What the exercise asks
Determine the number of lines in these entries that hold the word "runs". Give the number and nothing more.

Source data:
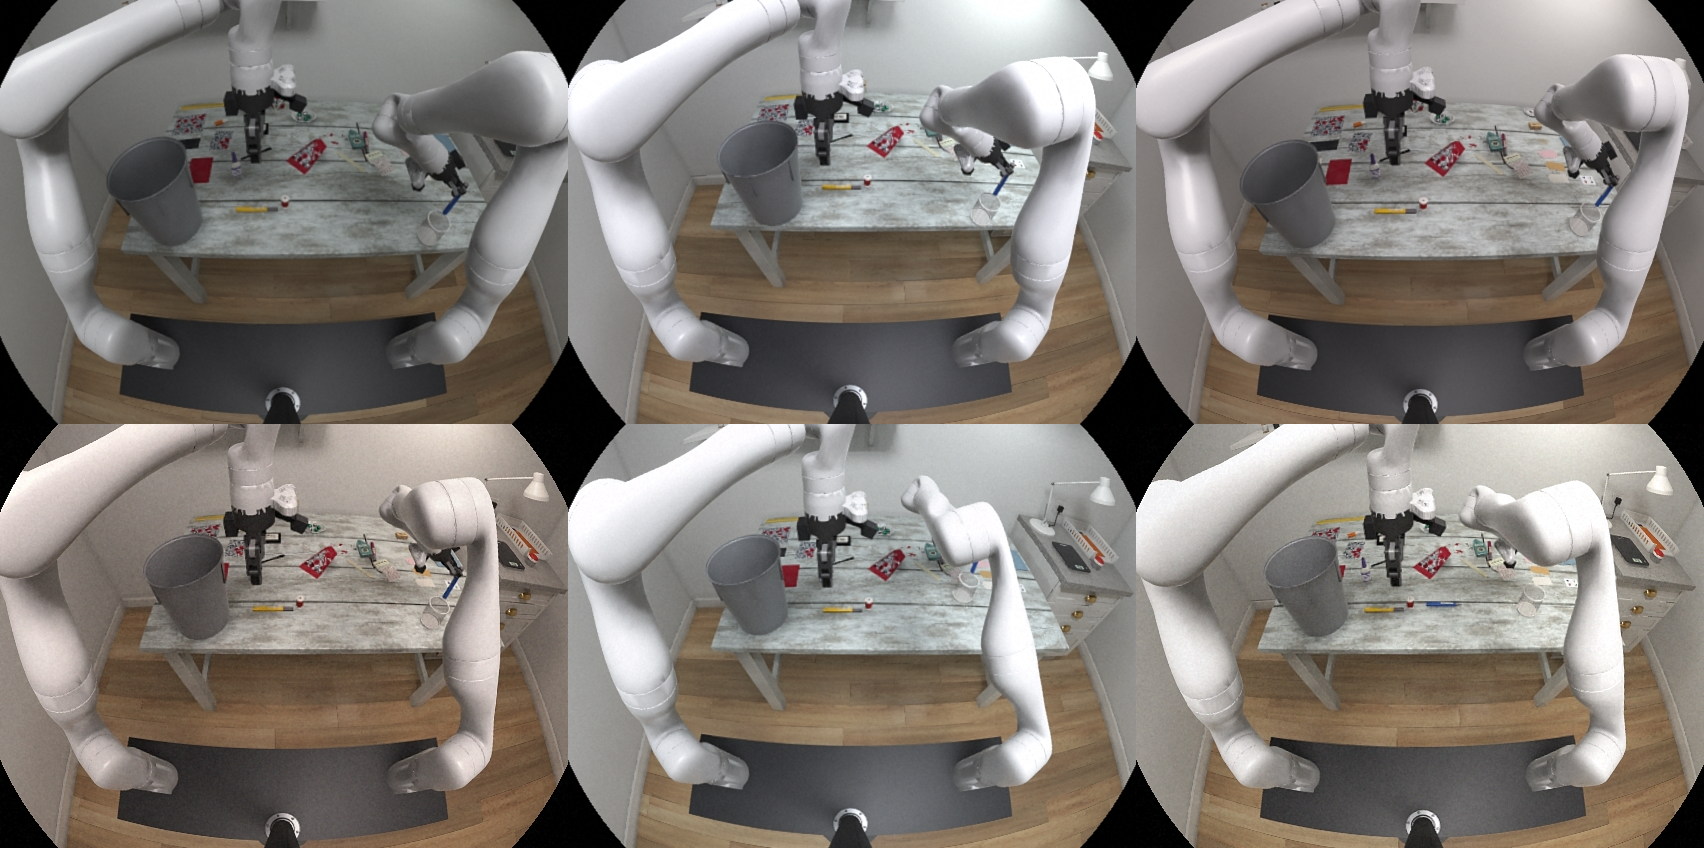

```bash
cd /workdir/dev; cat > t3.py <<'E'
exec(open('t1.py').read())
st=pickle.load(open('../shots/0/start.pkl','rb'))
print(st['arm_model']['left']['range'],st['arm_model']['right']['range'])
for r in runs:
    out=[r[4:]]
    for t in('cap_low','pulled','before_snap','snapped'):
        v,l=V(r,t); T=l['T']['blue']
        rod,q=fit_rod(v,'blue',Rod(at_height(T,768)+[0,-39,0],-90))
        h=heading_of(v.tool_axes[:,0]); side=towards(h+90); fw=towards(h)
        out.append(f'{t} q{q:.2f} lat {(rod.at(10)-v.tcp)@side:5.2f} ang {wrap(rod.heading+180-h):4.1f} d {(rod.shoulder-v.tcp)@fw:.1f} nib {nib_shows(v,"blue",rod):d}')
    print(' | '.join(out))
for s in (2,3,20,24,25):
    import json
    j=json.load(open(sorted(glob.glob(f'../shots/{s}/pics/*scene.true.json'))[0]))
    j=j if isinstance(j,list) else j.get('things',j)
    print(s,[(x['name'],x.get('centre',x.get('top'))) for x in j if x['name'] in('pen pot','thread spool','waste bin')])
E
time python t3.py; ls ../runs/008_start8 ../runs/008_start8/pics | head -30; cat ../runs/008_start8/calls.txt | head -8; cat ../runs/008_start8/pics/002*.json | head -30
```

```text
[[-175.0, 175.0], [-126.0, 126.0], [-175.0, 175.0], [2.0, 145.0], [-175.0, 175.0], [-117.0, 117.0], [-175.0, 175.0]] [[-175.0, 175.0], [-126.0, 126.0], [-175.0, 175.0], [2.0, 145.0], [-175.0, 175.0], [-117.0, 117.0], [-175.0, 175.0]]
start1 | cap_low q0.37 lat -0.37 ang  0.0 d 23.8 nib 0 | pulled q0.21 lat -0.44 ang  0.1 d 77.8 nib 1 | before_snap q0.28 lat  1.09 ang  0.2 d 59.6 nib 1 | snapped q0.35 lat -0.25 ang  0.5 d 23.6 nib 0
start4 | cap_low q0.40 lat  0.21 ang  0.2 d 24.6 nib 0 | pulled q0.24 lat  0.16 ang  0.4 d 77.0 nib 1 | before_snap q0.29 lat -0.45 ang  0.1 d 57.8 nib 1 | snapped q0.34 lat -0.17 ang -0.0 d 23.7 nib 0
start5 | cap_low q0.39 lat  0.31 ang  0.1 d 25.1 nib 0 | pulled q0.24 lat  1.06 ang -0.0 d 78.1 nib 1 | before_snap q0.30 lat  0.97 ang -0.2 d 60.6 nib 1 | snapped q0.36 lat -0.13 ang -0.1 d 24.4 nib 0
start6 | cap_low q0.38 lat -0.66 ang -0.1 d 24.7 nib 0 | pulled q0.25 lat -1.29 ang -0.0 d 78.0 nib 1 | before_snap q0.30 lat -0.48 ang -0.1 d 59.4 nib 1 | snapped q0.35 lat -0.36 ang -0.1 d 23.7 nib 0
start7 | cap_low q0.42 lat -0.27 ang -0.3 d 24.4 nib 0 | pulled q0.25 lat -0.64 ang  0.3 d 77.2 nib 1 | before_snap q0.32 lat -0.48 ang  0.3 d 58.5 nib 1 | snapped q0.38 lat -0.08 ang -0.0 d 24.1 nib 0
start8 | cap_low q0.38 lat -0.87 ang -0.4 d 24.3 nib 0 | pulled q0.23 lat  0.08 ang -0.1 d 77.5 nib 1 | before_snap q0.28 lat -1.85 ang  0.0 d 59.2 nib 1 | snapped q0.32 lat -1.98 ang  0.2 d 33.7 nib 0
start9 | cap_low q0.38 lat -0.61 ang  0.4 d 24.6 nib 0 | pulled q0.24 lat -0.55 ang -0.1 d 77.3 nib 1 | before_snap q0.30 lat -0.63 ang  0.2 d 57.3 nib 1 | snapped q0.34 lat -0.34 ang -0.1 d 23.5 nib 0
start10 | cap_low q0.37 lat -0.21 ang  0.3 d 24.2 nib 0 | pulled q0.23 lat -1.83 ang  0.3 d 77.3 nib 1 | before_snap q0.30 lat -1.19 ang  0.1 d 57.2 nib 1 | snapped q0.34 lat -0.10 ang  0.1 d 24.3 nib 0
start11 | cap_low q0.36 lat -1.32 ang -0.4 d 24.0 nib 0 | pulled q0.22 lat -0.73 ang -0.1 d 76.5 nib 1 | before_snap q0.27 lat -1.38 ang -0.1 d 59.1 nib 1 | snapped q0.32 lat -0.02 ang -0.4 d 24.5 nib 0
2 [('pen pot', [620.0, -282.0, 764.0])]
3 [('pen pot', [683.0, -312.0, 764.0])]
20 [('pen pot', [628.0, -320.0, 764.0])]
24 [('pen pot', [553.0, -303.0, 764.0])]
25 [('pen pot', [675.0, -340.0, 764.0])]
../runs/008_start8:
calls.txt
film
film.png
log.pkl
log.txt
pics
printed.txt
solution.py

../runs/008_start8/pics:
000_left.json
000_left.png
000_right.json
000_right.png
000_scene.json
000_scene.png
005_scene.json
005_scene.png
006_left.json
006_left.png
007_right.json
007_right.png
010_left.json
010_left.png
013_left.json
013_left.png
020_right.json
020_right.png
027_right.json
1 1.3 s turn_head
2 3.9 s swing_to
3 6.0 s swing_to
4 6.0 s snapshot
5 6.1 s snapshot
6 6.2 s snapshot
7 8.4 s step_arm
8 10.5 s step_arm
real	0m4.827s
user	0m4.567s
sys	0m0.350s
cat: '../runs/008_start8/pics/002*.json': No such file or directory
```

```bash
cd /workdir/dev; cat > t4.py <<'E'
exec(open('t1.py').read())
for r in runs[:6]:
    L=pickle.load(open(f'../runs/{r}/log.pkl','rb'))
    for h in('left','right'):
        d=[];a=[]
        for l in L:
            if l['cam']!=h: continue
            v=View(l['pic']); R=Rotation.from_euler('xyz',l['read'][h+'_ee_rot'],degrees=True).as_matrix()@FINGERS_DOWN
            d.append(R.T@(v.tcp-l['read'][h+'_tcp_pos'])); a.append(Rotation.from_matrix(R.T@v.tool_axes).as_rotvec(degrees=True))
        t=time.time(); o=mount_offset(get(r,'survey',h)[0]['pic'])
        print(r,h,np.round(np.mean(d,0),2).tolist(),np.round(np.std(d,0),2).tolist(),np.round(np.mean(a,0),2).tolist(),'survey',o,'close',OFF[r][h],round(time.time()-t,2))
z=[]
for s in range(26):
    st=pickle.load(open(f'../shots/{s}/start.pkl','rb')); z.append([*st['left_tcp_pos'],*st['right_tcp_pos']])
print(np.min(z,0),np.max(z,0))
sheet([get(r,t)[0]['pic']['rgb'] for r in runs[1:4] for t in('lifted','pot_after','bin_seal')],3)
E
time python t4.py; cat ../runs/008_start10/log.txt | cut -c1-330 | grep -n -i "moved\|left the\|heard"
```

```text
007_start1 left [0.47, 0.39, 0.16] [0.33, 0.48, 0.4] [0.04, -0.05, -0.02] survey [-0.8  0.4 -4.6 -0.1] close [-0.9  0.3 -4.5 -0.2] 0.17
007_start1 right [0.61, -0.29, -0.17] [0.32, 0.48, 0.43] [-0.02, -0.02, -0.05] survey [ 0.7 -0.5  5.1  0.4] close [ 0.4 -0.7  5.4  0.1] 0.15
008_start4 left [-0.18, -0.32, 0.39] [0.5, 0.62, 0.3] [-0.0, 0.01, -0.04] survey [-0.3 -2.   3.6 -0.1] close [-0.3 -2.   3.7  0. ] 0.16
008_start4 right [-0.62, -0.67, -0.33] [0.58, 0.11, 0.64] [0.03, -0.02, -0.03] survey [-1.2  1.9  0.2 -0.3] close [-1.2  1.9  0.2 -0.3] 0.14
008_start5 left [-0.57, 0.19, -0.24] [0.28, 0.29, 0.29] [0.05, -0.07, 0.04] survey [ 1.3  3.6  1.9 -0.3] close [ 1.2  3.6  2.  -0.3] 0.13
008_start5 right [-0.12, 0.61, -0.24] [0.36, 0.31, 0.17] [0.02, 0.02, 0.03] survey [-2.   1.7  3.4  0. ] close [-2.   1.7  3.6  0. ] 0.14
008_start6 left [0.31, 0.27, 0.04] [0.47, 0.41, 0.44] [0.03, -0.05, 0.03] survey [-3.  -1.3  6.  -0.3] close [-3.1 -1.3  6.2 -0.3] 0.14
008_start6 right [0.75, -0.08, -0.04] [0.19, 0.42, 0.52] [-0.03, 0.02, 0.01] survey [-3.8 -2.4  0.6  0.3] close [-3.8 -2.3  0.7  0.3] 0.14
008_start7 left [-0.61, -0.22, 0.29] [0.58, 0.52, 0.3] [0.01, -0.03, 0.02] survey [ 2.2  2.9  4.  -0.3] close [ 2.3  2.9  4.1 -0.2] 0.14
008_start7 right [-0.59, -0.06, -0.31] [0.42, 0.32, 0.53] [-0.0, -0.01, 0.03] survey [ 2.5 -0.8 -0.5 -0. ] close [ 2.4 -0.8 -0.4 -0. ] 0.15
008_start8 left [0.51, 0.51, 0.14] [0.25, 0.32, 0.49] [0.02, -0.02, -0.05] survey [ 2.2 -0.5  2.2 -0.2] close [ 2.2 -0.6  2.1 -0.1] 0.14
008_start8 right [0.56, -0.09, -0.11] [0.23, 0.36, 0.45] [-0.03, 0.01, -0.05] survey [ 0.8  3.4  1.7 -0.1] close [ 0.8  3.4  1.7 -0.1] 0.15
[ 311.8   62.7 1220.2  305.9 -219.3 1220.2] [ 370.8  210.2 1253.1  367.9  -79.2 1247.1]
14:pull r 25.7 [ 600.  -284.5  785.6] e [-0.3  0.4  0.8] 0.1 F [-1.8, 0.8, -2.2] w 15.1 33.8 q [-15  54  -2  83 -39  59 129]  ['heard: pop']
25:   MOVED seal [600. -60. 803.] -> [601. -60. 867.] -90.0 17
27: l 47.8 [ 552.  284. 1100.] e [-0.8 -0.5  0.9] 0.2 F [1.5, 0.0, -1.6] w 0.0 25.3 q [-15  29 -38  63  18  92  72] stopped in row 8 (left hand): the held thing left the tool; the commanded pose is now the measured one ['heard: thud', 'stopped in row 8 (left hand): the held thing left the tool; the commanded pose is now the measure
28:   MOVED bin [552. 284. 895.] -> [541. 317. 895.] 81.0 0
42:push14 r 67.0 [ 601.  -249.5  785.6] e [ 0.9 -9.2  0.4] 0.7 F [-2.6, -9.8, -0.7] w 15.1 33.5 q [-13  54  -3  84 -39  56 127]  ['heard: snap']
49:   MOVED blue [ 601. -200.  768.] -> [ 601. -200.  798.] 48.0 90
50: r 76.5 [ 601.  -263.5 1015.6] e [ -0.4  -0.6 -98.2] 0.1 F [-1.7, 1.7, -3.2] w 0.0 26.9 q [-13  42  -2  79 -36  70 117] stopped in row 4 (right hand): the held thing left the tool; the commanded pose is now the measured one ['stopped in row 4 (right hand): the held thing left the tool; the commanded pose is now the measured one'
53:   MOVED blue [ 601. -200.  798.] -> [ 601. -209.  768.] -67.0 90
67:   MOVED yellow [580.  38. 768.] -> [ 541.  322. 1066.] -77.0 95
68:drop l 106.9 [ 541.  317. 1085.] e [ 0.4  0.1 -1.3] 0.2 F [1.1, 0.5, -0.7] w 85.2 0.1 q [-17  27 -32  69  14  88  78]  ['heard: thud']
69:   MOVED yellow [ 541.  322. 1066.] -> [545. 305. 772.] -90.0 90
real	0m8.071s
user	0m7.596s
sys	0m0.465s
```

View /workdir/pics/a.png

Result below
9